26- Sevmek Aptalların İşidir

11.5K 383 43
                                    

Multimedia: Eylül

-------

"Artık ayaklarınızın üzerinde durabilirsiniz" diyerek gülmüştü yaşlı adam. "Teşekkür ederim."
Deyip tebessüm ettim. Uraz ise ruhsuz bir şekilde bana bakıyordu.

Haftalar geçmişti ve biz bu haftalar boyunca birbirimizi yemiştik adeta.

"Ama ensenize biraz daha dikkat ederseniz sevinirim." Kafamı sallayarak cevap verirken "Mesela bınu yapma küçük hanım" dediğinde alt dudağımı ısırdım. Harbi maldım.

Yaşlı adam masasına geçerken ayağa kalktım ama dengem sarsıldı. Uraz kucağına alırken kulağıma yaklaşıp "bir müddet böyle dur. Tekrar seninle uğraşamam." Deyip sinirli gözlerini bana dikti. "Bende sana yalvarıyorum çünkü Uraz beni taşı diye." Ona göre sesim yüksek çıkmıştı.

"Onu yatalak psikolojisine sokmamanız her şeyi ortaya koyuyor gençler" demişti yaşlı adam araya girerek. "Yeter bu kadar. İyi günler Haluk abi." Deyip odadan çıkmıştı. "Hayvan. İnsan bir kapıyı kapatır."

Etrafta ki gözleri aldırmazken Uraz beni arabaya oturttu ve kendi de sürücü koltuğuna geçti.
"Evdeki eşyamı almaya gidebiliriz artık değil mii ?" Deyip bedenimi Uraza çevirdim.

"Şu haftalardır başımın etini yediğin ve ne olduğunu söylemediğin şeyi söylersen belki. " deyip kafasını bana çevirdi. "Ya zaten göreceksin.

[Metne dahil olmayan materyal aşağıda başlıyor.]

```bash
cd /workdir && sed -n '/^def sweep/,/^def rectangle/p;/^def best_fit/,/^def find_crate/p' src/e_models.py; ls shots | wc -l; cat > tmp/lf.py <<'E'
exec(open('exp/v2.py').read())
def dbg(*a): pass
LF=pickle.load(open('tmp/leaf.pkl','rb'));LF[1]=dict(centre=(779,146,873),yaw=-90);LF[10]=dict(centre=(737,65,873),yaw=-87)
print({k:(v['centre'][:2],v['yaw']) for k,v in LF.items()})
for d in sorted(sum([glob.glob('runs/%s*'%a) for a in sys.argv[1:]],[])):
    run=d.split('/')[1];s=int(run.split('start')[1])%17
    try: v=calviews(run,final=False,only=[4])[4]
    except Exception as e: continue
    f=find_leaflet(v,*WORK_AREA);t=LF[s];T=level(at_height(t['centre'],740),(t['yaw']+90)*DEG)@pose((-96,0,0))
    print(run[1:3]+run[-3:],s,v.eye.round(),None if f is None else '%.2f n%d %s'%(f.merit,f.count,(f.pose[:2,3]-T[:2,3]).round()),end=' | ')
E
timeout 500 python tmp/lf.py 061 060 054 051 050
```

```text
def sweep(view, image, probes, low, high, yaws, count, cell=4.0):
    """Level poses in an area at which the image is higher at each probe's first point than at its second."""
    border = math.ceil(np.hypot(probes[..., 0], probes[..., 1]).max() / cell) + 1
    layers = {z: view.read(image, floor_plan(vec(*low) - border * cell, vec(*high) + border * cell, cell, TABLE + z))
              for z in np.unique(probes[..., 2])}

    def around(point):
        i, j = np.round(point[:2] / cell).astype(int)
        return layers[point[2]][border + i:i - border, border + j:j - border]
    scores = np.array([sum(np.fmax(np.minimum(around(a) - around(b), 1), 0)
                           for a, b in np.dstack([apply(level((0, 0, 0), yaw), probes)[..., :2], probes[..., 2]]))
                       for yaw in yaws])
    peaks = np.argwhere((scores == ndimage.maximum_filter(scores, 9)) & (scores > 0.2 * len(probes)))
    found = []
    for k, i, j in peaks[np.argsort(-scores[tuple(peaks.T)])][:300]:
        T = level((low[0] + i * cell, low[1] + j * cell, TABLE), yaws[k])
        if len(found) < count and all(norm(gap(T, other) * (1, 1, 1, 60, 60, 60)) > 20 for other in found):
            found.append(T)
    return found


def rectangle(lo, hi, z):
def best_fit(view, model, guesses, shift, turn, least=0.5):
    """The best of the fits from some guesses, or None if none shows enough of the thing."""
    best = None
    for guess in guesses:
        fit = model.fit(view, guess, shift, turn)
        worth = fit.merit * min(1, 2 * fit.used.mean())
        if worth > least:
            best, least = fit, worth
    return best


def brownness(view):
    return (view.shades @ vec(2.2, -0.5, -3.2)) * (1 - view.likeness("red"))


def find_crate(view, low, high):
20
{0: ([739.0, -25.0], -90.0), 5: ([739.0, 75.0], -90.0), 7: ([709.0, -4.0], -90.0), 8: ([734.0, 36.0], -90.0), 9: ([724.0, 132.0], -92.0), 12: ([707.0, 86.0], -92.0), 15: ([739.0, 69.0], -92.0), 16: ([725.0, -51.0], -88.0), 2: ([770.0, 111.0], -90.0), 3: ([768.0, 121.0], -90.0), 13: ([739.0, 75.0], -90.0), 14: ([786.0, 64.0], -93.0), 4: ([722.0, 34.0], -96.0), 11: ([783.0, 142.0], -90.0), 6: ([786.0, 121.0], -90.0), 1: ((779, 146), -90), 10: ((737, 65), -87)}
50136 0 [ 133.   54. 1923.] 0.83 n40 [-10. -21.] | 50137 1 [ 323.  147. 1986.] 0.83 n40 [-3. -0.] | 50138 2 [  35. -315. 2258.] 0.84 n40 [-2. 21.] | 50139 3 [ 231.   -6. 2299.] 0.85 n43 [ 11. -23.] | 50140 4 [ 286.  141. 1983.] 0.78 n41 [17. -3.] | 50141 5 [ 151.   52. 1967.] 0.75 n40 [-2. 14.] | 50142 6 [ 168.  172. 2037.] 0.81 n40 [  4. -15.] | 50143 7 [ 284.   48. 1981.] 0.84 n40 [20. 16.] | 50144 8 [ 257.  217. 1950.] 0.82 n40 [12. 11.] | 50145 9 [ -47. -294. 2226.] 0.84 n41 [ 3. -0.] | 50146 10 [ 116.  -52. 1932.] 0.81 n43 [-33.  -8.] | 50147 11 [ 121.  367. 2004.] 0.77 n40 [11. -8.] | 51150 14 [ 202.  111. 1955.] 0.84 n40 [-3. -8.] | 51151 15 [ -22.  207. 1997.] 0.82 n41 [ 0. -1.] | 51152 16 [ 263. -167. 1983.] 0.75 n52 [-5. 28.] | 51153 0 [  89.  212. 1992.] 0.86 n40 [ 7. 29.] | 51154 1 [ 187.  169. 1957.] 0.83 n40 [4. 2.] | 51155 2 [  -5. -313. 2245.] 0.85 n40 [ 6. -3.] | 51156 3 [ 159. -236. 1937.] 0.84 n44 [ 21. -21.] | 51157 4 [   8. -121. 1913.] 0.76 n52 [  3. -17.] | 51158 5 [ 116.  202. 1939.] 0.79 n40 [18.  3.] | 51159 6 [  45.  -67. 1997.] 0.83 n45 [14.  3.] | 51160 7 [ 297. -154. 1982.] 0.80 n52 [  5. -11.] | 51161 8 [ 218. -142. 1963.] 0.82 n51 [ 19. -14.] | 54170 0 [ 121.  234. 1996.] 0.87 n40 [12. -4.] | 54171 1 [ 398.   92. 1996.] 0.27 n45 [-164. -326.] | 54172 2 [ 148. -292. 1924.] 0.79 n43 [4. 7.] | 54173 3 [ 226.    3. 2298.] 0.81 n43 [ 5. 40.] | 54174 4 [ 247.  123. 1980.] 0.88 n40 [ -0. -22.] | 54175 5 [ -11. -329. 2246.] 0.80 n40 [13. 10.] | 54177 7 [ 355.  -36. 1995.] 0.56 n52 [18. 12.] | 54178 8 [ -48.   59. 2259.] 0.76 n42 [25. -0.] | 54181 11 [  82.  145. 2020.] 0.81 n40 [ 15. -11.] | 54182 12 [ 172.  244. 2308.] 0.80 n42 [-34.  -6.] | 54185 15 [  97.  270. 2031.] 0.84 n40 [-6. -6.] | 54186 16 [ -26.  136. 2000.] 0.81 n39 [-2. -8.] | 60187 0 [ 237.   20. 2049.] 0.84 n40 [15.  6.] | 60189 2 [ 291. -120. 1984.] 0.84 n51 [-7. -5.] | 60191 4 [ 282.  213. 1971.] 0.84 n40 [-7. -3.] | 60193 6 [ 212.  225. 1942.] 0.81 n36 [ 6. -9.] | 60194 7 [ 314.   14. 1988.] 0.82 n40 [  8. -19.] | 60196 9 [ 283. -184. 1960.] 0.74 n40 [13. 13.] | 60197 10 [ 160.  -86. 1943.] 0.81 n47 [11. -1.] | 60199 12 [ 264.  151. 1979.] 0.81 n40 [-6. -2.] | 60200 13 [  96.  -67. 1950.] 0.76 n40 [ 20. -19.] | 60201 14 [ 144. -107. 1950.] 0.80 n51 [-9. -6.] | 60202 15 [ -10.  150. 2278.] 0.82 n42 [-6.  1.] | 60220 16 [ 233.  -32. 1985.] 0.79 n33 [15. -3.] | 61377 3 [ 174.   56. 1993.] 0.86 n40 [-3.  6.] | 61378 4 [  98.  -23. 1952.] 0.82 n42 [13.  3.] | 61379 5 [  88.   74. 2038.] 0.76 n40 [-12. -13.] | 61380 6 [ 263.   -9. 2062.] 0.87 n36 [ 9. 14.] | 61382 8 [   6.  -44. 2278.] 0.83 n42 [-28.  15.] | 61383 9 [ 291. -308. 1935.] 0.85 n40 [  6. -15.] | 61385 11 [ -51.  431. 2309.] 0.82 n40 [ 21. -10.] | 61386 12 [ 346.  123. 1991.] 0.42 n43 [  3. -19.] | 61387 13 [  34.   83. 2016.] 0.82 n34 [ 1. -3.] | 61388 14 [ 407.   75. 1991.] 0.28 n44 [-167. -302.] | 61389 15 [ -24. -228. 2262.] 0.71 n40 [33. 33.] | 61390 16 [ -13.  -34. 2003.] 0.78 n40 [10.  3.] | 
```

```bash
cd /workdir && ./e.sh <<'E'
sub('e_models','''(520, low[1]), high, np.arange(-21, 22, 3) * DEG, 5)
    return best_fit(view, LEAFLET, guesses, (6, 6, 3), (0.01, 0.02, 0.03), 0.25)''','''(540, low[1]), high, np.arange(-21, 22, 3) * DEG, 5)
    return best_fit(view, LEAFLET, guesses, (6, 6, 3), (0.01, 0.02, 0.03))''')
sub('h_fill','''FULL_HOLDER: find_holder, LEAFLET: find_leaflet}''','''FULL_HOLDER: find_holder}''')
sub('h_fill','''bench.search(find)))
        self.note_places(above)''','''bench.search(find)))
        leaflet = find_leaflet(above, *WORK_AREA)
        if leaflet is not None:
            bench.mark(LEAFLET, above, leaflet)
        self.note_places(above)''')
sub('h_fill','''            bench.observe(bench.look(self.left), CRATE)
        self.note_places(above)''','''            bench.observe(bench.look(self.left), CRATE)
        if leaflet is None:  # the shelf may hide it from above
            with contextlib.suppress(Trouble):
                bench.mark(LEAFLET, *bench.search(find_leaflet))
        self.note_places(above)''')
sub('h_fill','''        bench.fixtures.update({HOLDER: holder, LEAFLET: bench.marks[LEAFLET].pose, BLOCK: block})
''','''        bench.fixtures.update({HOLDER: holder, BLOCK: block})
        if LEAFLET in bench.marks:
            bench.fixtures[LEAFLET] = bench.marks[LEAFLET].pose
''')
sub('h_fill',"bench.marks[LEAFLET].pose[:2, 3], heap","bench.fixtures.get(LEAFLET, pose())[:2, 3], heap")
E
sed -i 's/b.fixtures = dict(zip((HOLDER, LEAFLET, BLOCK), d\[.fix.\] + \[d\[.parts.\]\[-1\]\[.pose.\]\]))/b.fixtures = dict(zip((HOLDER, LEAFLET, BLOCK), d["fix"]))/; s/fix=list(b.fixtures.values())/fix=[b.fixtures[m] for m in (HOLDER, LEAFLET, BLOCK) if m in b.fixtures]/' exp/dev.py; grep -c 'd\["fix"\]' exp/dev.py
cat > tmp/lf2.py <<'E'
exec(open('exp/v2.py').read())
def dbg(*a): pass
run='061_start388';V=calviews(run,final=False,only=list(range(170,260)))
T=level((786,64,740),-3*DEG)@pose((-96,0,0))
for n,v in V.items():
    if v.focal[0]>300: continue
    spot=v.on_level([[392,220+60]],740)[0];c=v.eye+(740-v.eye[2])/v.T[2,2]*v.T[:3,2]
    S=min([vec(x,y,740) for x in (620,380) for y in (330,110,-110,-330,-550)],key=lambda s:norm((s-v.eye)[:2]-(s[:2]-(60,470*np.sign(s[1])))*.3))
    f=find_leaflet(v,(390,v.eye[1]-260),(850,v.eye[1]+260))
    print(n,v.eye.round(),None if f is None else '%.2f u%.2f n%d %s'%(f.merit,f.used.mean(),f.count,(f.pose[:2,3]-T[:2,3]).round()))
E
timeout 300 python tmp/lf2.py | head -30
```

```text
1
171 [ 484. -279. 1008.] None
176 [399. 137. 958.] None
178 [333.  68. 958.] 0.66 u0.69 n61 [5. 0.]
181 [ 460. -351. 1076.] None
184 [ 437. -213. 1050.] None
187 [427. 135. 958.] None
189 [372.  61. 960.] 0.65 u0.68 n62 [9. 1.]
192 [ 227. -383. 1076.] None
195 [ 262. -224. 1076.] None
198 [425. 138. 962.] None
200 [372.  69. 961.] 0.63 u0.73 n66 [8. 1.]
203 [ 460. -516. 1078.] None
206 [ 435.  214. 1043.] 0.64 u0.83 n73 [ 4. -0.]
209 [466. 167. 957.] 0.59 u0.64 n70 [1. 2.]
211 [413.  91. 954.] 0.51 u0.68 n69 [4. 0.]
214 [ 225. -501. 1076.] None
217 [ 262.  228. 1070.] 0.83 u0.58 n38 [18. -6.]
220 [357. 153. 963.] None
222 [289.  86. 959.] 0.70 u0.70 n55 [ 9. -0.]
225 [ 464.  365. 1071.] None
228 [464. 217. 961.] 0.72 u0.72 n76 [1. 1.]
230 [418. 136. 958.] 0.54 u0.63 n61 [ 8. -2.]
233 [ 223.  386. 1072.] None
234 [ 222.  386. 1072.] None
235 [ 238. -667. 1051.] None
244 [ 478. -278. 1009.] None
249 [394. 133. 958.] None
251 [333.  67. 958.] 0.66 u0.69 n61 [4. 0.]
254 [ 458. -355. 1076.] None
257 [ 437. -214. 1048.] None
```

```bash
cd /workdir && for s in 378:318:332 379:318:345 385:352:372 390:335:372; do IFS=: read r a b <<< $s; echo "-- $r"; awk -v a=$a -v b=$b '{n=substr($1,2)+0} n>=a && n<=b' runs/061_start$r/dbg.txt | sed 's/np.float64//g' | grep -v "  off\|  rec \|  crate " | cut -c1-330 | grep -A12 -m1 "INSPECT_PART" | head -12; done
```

Neyin inadı anlamıyorum ki " deyip gözlerimi devirdim. "Ödemen gereken 4. Bedel." Deyip önüne döndü.

"Panda." Deyip susmuştum. "Ne alacağını söyleyene kadar Hayır. " demişti. "Ee panda." Demiştim kaşlarımı çatıp. Cevap vermedi.
"İkizini almamız lazım" dediğim de kafasını bana çevirdi. Soran gözlerle bana bakarken "Nee ?" Demiştim.

"Benim gibi bir mucizeden bir tane daha olduğunu iddia ettiğini fark ettin değil mi ?" Deyip sırıtınca "ıyy ukala insan."deyip suratımı buruşturdum.
Uraz sağa saparken sinsice güldüm.

-------------

Sokağın başında dururken soran gözler ile ona baktım. "Beni taşımaya bu kadar meraklı olduğunu bilmiyordum" deyip sırıttım. "Sakın arabadan inmeye kalkma." Demişti sert sesi ile. "Anlamadım ?" Deyip tüm bedenimi ona çevirdim.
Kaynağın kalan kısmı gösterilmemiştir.